5. De rechtbank stelt vast dat eiser niet heeft aangevoerd wat hij met dit standpunt bedoeld te zeggen of te bereiken. Eiser en zijn gemachtigde zijn op de zitting ook niet verschenen om dit toe te lichten. De rechtbank vat eisers standpunt zo op dat hij een beroep doet op artikel 17, eerste lid, van de Dublinverordening. Dat beroep slaagt niet. Eiser heeft zijn traumatische ervaringen niet gespecificeerd of onderbouwd met stukken. Ook is niet gebleken dat hij daarvoor in behandeling is. Er is dan ook niet gebleken dat de gestelde traumatische ervaringen in Portugal zodanig ernstige gevolgen voor hem hebben gehad dat niet van hem kan worden verwacht dat hij zich in Portugal meldt. Bovendien kan eiser bij voorkomende problemen in Portugal bescherming vragen bij de Portugese autoriteiten. Niet is gesteld of gebleken dat de Portugese autoriteiten eiser niet willen helpen of dat het voor hem niet mogelijk is om daar hulp te vragen. Voor zover relevant, merkt de rechtbank tot slot nog op dat uit de stukken in het dossier niet volgt dat eiser eerder is opgenomen in de nationale procedure in Nederland.

Conclusie en gevolgen

6. Het beroep is ongegrond. Dat betekent dat het niet in behandeling nemen van de aanvraag in stand blijft en dat eiser mag worden overgedragen aan Portugal. Eiser krijgt geen vergoeding van zijn proceskosten.

Beslissing

De rechtbank verklaart het beroep ongegrond.
Deze uitspraak is gedaan door mr. A.A.M. Elzakkers, rechter, in aanwezigheid van
K.F.K. Hoogbruin, griffier.
De uitspraak is uitgesproken in het openbaar en bekendgemaakt op:
23 juni 2025

Documentcode: [Documentcode]

Informatie over hoger beroep

Een partij die het niet eens is met deze uitspraak, kan een hogerberoepschrift sturen naar de Afdeling bestuursrechtspraak van de Raad van State waarin wordt uitgelegd waarom deze partij het niet eens is met de uitspraak.
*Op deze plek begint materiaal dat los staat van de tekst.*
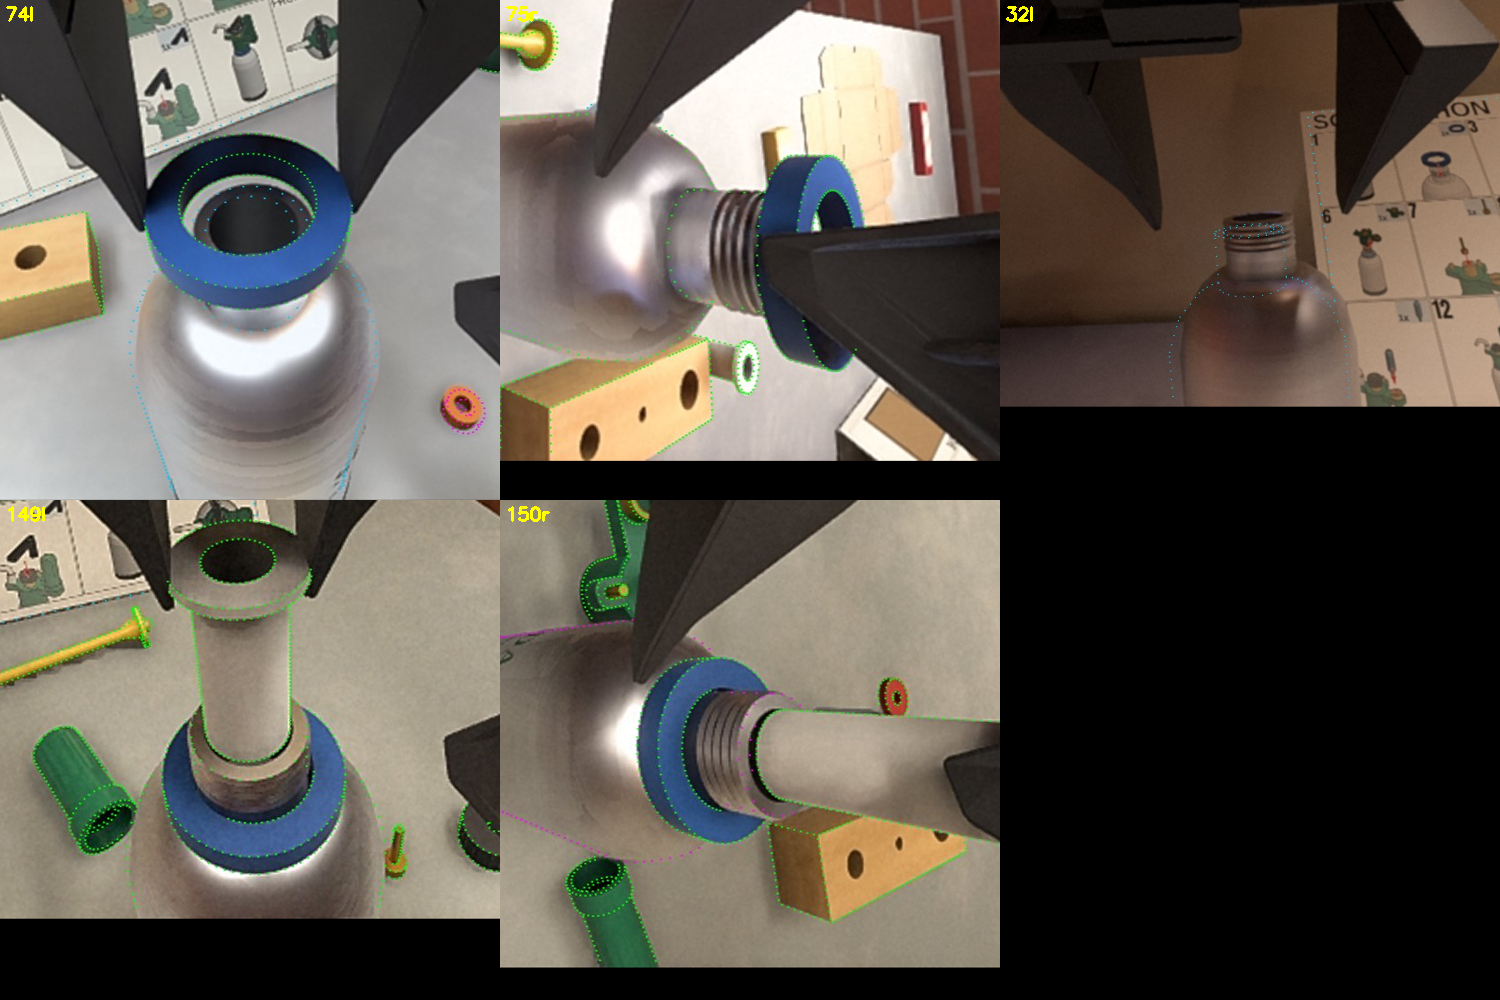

Het hogerberoepschrift moet worden ingediend binnen 1 week na de dag waarop deze uitspraak is verzonden. Kan de indiener de behandeling van het hoger beroep niet afwachten, omdat de zaak spoed heeft, dan kan de indiener de voorzieningenrechter van de Afdeling bestuursrechtspraak van de Raad van State vragen om een voorlopige voorziening (een tijdelijke maatregel) te treffen.